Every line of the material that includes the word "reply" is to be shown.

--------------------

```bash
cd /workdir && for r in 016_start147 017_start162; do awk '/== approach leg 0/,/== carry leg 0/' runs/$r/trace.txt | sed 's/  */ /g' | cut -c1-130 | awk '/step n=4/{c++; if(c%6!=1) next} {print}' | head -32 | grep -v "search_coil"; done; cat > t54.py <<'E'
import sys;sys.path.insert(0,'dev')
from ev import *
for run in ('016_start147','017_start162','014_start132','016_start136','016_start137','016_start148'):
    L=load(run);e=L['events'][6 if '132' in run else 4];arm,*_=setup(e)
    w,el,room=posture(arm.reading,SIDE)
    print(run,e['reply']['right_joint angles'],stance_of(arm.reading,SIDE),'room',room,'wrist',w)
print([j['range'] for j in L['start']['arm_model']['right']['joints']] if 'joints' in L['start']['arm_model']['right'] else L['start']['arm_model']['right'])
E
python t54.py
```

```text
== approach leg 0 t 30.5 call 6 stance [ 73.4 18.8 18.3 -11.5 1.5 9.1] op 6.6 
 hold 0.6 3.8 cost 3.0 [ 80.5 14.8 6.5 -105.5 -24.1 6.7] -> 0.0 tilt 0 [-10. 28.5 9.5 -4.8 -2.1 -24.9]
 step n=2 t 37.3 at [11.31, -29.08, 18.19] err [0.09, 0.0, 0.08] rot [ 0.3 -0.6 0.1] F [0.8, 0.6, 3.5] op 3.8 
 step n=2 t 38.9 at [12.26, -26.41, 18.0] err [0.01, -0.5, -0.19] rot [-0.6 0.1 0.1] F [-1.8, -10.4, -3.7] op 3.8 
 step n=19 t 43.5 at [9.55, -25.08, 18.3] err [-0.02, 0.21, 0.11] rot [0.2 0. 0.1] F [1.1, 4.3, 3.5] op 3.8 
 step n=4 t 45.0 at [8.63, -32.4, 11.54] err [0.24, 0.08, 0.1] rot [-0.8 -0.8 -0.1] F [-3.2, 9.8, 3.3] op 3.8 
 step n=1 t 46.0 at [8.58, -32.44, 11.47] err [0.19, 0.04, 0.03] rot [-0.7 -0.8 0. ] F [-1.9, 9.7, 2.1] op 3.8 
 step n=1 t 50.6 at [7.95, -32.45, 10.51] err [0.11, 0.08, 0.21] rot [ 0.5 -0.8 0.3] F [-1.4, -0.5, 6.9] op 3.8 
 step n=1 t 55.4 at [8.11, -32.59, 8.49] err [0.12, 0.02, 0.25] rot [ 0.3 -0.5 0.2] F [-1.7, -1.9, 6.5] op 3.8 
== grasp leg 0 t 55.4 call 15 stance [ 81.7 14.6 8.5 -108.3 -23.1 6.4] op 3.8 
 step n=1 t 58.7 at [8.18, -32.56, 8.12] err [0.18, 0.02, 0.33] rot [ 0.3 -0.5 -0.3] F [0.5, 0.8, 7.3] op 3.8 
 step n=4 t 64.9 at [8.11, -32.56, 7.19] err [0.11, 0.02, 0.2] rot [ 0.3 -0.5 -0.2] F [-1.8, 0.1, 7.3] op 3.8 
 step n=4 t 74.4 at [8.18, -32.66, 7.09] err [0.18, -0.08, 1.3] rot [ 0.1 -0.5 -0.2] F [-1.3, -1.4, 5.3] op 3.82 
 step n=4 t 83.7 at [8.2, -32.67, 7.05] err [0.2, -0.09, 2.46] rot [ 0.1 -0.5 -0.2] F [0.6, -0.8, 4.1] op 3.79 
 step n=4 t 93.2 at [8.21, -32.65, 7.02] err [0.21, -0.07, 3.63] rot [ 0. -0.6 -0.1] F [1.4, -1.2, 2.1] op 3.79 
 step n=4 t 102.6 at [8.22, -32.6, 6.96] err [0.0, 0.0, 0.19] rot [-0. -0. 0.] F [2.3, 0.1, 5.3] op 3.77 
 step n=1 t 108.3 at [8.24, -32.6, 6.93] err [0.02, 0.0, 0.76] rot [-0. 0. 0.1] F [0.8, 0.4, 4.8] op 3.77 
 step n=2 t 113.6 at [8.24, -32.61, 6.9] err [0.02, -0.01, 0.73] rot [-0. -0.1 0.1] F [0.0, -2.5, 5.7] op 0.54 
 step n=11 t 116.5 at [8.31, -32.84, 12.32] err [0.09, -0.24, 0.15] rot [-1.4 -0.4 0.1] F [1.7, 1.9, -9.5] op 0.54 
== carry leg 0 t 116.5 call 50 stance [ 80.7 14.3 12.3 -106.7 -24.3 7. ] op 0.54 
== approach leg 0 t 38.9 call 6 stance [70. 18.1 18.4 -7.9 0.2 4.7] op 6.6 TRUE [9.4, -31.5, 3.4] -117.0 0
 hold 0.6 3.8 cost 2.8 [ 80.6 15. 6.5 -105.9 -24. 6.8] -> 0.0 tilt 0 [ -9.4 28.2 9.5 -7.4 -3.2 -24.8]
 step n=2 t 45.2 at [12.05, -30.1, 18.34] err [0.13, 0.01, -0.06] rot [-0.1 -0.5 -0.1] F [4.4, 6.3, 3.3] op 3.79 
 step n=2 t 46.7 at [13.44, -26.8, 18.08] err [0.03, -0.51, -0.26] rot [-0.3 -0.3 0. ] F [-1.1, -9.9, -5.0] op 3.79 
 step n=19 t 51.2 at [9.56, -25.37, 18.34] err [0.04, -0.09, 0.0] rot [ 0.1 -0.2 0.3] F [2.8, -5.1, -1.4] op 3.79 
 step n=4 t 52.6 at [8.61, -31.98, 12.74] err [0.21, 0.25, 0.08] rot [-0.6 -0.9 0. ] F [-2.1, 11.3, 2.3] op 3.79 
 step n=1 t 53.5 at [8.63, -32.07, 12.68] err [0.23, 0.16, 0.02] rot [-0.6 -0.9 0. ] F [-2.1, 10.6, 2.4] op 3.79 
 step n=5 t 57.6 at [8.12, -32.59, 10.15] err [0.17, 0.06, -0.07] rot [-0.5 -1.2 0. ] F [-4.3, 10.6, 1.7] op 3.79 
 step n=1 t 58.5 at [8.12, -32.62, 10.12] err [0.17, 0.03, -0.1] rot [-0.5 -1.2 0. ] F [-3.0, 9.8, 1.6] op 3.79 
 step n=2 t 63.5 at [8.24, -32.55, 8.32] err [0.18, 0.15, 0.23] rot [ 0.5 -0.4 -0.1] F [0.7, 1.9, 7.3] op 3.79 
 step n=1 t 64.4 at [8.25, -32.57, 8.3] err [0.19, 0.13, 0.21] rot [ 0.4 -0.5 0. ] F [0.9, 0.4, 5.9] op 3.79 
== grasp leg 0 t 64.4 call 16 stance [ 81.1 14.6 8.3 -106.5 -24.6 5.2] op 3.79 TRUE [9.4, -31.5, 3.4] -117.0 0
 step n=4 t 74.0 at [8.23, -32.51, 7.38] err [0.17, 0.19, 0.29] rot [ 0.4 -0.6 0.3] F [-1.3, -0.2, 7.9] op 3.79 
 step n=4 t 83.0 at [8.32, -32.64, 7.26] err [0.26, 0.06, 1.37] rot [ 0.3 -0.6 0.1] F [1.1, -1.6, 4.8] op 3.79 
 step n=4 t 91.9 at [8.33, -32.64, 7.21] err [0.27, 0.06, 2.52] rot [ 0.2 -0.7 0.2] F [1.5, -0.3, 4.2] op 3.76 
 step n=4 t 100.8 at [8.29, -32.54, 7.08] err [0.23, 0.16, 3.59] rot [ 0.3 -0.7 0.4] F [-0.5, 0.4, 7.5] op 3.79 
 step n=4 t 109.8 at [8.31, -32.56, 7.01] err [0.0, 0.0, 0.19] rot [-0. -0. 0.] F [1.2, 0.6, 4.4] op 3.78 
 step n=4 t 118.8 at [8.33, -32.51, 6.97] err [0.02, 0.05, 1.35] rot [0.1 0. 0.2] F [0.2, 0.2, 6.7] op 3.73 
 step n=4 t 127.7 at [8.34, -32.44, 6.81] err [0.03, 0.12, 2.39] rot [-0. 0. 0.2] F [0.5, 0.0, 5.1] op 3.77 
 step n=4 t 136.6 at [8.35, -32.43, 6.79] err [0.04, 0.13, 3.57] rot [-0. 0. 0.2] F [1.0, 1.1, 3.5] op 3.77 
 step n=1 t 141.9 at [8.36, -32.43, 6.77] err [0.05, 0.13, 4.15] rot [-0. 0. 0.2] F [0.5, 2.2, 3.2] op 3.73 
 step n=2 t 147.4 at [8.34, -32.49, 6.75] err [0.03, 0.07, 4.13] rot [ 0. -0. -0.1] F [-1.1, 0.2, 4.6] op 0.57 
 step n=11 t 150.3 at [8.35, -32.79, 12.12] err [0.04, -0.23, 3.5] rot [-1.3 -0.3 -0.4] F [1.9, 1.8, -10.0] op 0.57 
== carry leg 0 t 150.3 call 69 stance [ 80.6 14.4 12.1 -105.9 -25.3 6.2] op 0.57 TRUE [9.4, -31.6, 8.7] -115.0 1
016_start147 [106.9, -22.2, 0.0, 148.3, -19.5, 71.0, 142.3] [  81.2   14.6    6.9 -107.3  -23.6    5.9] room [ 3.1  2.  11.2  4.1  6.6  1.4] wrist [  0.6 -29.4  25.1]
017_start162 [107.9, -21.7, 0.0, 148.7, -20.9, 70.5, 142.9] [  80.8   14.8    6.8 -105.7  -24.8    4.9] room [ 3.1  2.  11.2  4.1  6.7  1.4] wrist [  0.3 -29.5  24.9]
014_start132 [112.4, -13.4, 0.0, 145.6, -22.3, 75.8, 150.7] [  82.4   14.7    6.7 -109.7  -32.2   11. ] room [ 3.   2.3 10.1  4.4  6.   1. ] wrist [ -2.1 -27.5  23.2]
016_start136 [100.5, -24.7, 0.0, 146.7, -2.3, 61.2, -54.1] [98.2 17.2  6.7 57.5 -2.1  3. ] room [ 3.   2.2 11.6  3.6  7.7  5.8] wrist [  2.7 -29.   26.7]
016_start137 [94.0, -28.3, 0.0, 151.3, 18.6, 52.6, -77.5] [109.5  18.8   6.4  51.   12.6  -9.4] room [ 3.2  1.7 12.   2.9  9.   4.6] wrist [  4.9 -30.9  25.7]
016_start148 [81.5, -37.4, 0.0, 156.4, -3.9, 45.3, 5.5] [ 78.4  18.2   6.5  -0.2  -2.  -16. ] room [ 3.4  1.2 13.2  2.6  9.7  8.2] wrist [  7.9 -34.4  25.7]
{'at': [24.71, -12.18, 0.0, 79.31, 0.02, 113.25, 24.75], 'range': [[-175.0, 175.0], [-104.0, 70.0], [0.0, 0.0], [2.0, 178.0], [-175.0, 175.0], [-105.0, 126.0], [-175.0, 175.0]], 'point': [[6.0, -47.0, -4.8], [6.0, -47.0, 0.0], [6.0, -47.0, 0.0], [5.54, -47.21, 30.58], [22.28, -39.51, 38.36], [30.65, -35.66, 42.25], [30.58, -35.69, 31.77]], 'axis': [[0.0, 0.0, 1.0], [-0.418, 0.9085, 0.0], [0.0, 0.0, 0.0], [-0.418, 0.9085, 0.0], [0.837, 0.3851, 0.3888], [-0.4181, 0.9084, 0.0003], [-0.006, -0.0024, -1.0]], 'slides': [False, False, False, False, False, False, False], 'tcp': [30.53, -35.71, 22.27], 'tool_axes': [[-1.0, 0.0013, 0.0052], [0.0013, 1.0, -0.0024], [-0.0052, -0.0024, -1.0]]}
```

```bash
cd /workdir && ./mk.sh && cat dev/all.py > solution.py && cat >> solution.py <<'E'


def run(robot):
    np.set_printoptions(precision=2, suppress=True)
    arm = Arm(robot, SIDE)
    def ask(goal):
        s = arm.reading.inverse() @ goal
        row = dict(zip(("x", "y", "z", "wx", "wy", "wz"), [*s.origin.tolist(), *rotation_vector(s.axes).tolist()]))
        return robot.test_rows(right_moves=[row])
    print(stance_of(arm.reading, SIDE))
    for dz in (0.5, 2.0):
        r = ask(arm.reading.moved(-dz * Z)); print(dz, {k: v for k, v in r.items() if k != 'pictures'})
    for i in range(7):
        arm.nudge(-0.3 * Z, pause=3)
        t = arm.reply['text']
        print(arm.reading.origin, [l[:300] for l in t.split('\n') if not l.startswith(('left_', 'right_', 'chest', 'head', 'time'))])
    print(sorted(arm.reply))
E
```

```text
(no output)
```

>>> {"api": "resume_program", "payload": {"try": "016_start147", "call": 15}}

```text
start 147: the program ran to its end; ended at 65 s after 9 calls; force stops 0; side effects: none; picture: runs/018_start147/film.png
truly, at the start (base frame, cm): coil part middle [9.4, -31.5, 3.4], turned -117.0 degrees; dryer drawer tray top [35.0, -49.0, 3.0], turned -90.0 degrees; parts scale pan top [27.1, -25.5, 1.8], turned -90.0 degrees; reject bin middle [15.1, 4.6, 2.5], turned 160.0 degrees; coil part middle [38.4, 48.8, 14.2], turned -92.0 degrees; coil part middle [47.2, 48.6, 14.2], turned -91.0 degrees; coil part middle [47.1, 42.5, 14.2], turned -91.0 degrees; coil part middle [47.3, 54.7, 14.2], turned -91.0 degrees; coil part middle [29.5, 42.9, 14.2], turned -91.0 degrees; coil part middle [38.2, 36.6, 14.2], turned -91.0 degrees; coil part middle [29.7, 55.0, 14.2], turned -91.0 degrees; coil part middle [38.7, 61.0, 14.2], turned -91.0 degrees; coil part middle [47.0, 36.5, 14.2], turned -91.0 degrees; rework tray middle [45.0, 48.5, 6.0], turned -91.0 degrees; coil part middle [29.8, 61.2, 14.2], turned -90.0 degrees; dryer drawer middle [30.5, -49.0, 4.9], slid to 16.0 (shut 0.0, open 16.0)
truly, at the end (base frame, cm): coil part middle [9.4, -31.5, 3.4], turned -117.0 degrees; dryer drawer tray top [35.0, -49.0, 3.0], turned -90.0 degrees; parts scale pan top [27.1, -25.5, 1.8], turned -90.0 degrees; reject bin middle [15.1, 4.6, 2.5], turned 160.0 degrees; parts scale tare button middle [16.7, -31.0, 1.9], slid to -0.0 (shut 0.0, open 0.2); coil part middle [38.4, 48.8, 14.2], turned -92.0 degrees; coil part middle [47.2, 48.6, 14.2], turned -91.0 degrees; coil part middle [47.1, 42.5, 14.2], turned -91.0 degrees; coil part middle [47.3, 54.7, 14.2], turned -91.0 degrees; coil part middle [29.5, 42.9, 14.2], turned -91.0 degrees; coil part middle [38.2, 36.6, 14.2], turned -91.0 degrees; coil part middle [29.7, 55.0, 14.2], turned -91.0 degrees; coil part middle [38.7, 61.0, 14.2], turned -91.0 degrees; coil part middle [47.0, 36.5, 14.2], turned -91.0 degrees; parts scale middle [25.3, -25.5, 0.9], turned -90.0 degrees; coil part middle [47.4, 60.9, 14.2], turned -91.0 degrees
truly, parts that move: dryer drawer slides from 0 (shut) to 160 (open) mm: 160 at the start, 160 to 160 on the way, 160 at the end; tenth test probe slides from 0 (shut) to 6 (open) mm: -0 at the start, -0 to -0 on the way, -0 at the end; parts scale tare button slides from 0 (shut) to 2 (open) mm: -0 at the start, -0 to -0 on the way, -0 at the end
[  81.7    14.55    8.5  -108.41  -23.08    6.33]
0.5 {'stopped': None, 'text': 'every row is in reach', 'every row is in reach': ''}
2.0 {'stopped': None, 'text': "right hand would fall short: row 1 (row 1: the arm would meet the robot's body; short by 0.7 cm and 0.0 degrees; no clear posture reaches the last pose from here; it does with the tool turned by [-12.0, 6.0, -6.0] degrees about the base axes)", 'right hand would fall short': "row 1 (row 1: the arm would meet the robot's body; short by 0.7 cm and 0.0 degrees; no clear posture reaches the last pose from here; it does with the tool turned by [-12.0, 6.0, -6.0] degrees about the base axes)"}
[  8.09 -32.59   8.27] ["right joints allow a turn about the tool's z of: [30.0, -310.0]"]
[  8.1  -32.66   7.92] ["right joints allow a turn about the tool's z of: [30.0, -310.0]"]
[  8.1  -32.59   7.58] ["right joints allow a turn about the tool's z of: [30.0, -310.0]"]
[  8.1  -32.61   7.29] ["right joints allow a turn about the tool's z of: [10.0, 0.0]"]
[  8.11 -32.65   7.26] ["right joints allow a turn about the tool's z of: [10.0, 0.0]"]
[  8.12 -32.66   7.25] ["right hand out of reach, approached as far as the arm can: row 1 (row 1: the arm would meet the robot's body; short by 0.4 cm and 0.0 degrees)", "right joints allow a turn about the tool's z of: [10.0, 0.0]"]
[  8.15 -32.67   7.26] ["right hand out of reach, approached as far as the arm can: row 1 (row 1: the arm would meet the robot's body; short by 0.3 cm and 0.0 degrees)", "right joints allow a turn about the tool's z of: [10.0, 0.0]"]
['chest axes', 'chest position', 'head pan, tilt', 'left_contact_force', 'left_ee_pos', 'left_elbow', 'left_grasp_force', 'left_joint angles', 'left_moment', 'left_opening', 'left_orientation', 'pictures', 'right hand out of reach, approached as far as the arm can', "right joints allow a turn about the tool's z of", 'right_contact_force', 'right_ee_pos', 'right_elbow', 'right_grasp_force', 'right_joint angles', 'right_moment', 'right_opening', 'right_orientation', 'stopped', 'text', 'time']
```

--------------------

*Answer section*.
    print(run,e['reply']['right_joint angles'],stance_of(arm.reading,SIDE),'room',room,'wrist',w)
        t = arm.reply['text']
    print(sorted(arm.reply))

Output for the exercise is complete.